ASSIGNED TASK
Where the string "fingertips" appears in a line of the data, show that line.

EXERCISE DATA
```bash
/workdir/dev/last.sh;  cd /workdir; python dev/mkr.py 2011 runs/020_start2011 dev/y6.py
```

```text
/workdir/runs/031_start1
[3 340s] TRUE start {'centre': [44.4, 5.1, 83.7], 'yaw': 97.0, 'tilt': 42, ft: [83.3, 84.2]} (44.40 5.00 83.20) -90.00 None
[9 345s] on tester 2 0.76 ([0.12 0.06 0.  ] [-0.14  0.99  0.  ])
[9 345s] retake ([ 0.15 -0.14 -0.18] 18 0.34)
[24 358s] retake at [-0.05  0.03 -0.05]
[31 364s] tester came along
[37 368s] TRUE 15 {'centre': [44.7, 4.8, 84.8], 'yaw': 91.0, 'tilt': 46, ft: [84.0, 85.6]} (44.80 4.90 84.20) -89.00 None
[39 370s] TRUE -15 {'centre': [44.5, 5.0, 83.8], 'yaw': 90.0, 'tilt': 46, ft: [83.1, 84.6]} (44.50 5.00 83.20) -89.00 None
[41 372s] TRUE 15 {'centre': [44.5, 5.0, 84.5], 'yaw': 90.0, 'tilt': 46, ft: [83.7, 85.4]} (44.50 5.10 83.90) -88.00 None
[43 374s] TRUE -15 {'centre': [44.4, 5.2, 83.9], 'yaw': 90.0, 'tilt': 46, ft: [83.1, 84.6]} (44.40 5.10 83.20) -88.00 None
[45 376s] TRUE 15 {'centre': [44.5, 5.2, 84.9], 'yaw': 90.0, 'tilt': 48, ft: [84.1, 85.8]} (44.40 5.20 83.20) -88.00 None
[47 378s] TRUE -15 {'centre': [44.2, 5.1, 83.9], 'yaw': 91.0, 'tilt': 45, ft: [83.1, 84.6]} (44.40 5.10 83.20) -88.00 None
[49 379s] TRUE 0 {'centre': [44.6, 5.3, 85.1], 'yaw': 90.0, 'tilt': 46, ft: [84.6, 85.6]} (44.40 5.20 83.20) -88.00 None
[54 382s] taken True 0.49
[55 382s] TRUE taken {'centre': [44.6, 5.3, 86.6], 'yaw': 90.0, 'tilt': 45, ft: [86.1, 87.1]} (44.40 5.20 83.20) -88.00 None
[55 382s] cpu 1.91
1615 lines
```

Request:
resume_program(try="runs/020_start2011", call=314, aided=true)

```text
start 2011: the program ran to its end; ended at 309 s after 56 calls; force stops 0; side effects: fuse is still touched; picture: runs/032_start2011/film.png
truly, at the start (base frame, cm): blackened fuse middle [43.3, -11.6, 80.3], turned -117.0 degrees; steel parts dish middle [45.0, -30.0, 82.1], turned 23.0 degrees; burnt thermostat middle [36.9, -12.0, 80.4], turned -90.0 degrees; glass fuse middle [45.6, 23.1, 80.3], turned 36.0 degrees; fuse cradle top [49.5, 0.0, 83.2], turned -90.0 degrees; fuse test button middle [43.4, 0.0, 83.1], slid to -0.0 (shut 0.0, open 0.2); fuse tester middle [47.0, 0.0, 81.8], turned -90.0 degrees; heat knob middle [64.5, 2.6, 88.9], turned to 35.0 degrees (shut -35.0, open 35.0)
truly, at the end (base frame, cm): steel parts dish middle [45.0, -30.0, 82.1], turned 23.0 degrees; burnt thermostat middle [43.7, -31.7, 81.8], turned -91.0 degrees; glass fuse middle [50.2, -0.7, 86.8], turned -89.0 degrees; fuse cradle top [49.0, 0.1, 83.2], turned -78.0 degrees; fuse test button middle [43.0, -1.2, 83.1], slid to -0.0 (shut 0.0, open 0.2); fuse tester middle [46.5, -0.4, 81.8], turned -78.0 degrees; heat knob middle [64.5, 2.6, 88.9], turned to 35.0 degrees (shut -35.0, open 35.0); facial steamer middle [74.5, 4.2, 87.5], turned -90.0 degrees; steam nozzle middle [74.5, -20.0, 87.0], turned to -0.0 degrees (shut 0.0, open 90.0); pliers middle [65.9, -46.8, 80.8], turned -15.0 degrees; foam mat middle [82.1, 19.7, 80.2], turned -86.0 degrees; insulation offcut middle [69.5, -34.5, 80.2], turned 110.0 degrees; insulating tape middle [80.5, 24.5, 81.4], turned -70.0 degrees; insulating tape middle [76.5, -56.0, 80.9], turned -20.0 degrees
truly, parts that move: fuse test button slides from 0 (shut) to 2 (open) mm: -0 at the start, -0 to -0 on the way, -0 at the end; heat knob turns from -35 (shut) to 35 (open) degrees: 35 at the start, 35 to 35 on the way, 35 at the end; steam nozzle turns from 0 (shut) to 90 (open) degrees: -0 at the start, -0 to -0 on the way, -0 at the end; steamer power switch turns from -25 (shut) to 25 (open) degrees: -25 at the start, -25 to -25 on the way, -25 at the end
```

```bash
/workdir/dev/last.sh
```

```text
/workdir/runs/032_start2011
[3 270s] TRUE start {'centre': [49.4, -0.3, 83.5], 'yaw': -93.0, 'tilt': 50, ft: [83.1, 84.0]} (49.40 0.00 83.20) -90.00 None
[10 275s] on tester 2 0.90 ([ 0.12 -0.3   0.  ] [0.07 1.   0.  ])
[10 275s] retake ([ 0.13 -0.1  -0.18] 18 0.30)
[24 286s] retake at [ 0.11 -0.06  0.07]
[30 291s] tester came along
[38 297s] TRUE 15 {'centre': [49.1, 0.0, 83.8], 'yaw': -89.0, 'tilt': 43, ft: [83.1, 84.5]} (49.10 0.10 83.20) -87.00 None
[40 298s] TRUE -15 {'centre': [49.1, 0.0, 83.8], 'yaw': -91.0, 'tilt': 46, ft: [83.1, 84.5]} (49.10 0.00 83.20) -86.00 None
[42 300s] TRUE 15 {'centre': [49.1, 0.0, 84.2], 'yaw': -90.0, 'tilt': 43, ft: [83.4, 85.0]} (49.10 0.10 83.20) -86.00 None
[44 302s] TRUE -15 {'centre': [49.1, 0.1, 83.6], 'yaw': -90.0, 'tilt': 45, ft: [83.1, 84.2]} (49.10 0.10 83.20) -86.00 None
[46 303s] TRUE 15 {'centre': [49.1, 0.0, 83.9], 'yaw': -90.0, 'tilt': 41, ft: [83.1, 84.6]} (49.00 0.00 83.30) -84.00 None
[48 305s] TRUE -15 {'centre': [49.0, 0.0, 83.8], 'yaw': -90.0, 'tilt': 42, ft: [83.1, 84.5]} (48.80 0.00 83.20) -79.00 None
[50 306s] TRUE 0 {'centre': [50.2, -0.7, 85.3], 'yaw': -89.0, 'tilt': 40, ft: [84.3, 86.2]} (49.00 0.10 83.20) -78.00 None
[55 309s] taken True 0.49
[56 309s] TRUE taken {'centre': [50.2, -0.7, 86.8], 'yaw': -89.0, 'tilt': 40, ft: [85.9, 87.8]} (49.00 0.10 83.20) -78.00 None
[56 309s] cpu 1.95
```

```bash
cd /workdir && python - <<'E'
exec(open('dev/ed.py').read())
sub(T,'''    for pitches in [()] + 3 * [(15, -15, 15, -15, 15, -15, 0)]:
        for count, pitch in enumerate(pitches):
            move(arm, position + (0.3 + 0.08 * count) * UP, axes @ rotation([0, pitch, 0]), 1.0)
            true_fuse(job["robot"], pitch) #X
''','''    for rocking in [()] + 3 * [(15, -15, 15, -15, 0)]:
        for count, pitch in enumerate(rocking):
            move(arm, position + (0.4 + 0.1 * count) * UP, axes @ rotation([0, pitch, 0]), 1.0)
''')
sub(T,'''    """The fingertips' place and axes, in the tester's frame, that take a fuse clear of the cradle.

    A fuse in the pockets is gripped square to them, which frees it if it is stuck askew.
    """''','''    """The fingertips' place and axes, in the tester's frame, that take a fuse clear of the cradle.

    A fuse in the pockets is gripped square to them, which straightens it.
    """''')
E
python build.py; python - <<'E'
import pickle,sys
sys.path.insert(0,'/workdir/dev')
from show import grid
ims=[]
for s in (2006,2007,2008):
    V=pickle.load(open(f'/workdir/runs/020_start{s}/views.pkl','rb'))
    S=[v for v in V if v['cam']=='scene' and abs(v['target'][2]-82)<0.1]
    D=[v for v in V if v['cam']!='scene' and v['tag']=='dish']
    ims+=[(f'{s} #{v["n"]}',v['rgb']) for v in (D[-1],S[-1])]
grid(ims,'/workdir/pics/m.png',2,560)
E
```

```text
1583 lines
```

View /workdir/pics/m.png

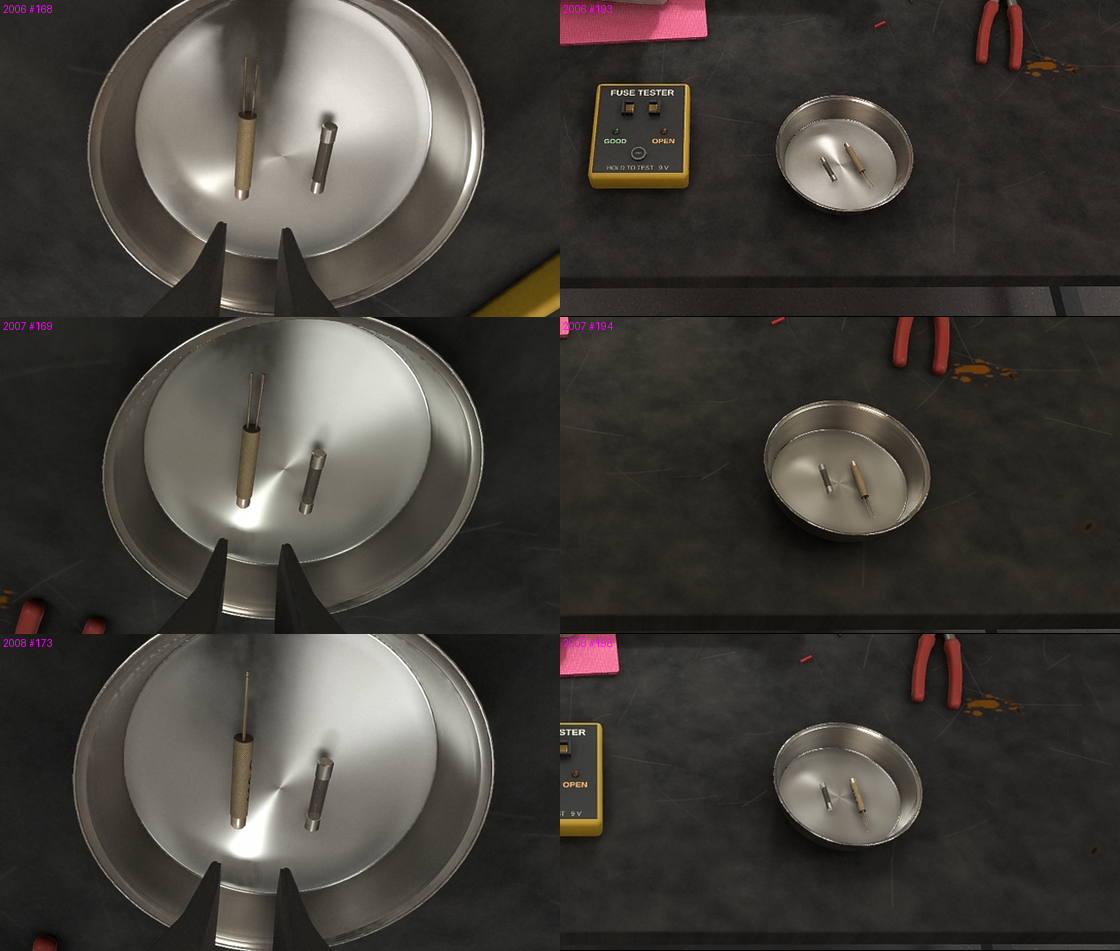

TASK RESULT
sub(T,'''    """The fingertips' place and axes, in the tester's frame, that take a fuse clear of the cradle.
    """''','''    """The fingertips' place and axes, in the tester's frame, that take a fuse clear of the cradle.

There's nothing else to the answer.